Las Fuerzas Armadas en la Transición (1975-1981)
Las Fuerzas Armadas en la Transición (1975-1981), POR Roberto Muñoz Bolaños / José Luis Ibáñez Salas

Las Fuerzas Armadas eran, a la muerte del general Franco el 20 de noviembre de 1975, el principal sostén del régimen. De hecho, a diferencia de la Iglesia católica y del Movimiento Nacional, no se había producido en su seno un proceso de fragmentación que abriera la puerta a la aparición de diferentes tendencias, más allá de la muy minoritaria Unión Militar Democrática (UME), conservando a la muerte del dictador una doble característica que les convertía en un poderoso actor en el escenario político.

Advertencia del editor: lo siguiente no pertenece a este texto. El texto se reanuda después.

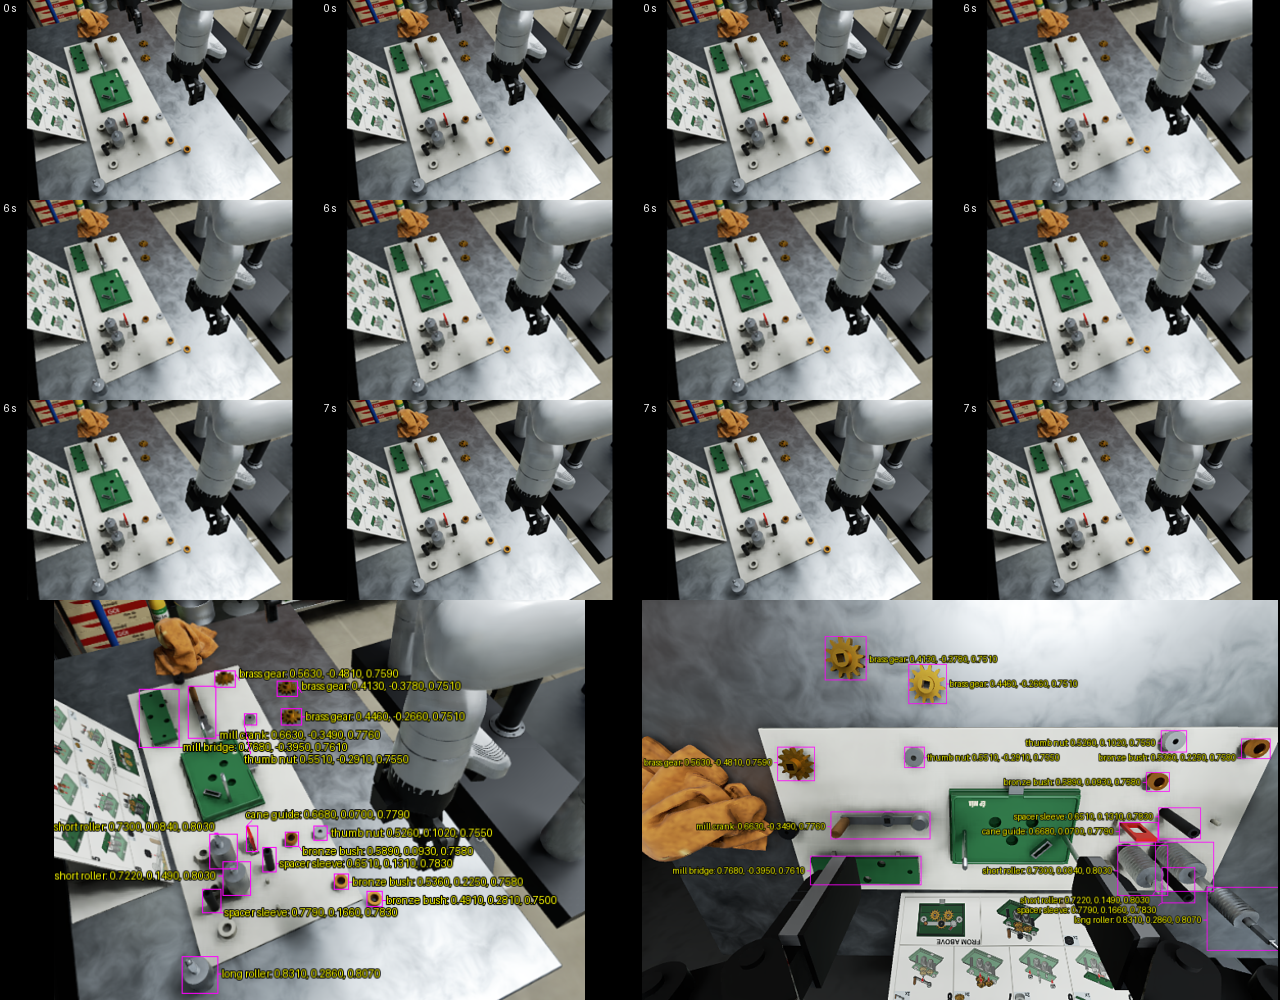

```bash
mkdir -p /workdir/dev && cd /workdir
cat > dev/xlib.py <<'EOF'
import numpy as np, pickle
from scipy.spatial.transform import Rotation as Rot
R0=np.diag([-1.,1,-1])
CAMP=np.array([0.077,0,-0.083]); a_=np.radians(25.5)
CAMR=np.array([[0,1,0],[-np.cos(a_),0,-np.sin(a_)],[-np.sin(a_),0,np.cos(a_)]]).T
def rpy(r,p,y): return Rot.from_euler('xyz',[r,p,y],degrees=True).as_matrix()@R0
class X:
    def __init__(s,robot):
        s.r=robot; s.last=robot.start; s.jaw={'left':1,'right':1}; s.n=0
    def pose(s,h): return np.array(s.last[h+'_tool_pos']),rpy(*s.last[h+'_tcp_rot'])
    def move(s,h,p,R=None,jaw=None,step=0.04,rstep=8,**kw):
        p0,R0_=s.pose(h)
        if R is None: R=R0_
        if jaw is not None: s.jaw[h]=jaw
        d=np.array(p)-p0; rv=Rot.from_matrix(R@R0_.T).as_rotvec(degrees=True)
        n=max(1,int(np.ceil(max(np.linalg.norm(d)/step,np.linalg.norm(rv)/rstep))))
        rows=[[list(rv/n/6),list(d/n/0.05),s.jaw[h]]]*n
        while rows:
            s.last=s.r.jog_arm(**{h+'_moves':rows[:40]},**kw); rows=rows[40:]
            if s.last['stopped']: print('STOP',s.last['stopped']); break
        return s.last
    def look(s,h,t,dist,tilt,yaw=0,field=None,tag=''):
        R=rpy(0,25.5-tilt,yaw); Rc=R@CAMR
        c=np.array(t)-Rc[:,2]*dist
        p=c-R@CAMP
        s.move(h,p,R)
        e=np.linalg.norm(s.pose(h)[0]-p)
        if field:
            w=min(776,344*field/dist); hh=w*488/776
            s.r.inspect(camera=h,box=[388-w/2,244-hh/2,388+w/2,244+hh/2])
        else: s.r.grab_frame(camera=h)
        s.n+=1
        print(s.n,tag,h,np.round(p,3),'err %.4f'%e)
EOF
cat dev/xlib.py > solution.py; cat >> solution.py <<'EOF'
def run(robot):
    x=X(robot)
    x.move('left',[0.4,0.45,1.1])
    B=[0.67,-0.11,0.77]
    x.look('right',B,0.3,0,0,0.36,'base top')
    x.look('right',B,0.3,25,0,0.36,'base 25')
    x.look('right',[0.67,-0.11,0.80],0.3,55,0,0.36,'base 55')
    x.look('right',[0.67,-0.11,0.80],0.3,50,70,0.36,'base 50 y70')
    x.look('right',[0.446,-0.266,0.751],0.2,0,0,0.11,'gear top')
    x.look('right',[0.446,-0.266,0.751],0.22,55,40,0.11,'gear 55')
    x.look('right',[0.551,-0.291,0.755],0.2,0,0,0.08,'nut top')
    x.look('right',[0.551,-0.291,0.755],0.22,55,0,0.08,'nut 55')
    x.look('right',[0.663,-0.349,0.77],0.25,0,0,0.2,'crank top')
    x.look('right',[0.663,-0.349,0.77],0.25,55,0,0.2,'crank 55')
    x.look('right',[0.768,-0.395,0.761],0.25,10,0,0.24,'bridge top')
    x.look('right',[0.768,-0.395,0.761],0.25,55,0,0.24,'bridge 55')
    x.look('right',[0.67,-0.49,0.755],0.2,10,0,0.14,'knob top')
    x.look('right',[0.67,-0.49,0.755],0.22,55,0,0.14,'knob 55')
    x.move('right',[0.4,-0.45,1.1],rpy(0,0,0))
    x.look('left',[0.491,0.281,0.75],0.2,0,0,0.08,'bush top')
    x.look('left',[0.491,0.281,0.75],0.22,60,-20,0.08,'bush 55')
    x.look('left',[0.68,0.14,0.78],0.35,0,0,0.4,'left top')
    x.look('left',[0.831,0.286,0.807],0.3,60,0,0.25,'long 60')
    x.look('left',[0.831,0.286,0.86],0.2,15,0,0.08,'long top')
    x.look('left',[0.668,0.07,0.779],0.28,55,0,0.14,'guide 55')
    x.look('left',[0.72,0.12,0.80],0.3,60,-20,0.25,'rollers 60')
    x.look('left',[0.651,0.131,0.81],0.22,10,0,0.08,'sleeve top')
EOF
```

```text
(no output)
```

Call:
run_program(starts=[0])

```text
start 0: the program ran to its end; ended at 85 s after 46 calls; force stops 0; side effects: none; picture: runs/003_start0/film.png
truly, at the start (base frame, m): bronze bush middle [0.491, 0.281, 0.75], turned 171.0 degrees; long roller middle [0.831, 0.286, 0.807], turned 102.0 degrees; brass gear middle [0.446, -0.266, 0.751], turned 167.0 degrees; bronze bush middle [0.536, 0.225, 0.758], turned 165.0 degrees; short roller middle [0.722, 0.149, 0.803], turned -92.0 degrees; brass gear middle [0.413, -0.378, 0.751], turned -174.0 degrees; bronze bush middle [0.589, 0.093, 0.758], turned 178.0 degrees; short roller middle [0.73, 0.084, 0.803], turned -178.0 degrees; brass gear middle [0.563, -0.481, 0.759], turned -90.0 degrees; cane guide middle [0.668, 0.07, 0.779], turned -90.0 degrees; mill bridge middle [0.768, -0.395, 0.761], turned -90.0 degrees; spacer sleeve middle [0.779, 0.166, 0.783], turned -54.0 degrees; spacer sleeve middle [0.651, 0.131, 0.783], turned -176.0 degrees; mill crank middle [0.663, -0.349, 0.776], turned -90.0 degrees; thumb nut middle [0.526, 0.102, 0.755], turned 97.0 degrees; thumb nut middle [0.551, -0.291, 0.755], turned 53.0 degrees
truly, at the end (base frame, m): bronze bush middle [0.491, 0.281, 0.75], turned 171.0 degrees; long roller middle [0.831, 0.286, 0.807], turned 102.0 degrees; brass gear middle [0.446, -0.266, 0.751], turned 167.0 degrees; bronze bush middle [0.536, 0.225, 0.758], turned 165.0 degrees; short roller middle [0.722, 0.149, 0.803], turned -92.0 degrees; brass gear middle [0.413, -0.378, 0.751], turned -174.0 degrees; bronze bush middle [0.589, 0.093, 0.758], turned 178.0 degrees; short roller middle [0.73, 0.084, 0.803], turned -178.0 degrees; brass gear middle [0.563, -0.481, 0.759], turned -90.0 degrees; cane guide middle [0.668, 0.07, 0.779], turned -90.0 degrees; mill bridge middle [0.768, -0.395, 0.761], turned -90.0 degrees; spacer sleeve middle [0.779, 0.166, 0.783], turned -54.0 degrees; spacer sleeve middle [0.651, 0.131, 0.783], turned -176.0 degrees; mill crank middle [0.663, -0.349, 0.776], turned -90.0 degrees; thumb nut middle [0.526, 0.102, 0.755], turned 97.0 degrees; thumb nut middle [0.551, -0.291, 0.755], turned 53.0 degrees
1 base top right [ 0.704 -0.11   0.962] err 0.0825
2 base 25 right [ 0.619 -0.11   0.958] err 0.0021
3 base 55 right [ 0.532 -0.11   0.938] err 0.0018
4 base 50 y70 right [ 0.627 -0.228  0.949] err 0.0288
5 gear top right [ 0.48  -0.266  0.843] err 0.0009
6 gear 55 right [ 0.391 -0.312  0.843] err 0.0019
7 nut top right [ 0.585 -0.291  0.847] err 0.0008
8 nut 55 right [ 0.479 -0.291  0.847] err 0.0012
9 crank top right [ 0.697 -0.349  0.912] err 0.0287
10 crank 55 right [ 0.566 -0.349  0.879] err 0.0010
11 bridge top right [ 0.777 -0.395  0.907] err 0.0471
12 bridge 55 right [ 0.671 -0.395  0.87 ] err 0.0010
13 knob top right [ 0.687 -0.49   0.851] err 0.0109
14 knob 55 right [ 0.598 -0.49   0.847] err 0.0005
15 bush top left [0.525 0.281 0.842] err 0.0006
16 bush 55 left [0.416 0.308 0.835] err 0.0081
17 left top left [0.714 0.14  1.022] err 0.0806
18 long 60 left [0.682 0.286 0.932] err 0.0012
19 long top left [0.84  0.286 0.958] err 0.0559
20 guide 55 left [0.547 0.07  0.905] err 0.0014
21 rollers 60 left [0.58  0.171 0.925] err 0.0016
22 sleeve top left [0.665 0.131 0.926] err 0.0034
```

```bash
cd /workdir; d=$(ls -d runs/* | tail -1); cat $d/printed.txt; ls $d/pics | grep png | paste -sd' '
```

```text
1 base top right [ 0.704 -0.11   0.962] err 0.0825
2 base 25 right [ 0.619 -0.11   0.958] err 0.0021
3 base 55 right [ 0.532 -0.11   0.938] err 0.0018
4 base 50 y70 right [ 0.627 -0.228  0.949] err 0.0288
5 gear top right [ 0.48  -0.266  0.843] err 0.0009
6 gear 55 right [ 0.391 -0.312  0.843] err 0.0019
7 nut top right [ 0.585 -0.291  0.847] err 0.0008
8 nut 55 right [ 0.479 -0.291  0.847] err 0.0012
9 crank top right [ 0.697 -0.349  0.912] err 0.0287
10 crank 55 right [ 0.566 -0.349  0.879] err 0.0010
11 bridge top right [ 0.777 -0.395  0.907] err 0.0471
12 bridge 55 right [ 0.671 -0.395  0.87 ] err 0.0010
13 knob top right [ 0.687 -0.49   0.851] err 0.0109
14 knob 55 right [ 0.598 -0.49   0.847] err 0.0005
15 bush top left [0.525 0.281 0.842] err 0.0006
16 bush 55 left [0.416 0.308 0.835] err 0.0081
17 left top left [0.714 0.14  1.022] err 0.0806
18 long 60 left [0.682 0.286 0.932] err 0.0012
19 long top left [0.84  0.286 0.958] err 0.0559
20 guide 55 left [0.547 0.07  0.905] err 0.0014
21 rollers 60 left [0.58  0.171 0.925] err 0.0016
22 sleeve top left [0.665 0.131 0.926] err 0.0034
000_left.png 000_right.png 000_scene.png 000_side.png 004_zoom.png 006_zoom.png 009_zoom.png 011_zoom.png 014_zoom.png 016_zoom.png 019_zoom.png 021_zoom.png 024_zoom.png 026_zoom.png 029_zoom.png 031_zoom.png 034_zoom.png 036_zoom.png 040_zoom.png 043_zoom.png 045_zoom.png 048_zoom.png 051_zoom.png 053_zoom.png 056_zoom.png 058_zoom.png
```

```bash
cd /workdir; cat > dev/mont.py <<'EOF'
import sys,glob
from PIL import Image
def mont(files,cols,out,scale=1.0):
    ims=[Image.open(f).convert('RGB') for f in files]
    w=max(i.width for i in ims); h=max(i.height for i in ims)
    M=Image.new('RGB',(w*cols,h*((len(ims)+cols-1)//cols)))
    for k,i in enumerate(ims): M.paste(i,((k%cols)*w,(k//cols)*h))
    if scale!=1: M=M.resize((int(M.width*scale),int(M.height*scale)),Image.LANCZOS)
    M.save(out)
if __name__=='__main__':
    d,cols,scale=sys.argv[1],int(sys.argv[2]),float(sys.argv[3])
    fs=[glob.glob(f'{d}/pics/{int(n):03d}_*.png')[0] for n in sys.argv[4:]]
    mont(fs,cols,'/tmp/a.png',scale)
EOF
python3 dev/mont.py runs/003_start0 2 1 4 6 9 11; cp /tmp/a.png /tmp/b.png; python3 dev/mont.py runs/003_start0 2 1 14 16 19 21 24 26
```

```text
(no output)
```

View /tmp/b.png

Por un lado, eran una institución autónoma dentro de la Administración del Estado, dependiente directamente del jefe del Estado y dotada de amplias atribuciones en el ámbito del orden público, como afirma Santos Juliá, y por otro, eran parte del gobierno del Estado, con plena conciencia de su misión de vigilancia sobre el proceso político, de acuerdo con las tesis de Juan José Linz. Esta misión de vigilancia se expresaba en una capacidad única para frenar cualquier proceso de cambio político que se pusiera en marcha sino era de su agrado, estando legalmente legitimadas para ello por el artículo 37 de la Ley Orgánica del Estado, que establecía: “Las Fuerzas Armadas de la Nación, constituidas por los Ejércitos de Tierra, Mar y Aire y las Fuerzas de Orden Público, garantizan la unidad e independencia de la Patria, la integridad de sus territorios, la seguridad nacional y la defensa del orden institucional”. 
 
Durante el segundo Gobierno de Carlos Arias Navarro (noviembre de 1975-junio de 1976), la intervención de las Fuerzas Armadas en el proceso político se iba a desarrollar bajo la forma de influencia, siguiendo la terminología de Finer. Si bien es cierto que, durante este periodo, el Ejecutivo careció de un proyecto articulado para iniciar la transición a la democracia, la jerarquía militar ejerció una función vigilante sobre el mismo, actuando por dos cauces. El primero fue la presencia de cuatro militares en el Gobierno, el teniente general Fernando de Santiago y Díaz de Mendivil, vicepresidente del Gobierno para Asuntos de la Defensa y “cadete de Franco”; el almirante Gabriel Pita da Veiga, ministro de Marina y perteneciente a las promociones de la monarquía alfonsina; el teniente general Félix Álvarez-Arenas y Pacheco, ministro del Ejército y “cadete de Franco”, y el teniente general Carlos Franco Iribarnegaray, ministro del Aire, también “cadete de Franco”; que no dudaron, especialmente Pita da Veiga, en hacer declaraciones, insistiendo en el papel político de las Fuerzas Armadas. Así, en la Pascua Militar de 1976, el almirante y ministro afirmó: 
 
“Los Ejércitos al orientar las virtudes heroicas del pueblo hacia el logro de los fines sustantivos y trascendentales del Estado, cumpliendo su misión hacen política en su más alta acepción. Más si confundidos fines y medios, se desviasen de lo sustantivo a lo adjetivo del quehacer político cotidiano, degradarían en ideologías sus ideales.”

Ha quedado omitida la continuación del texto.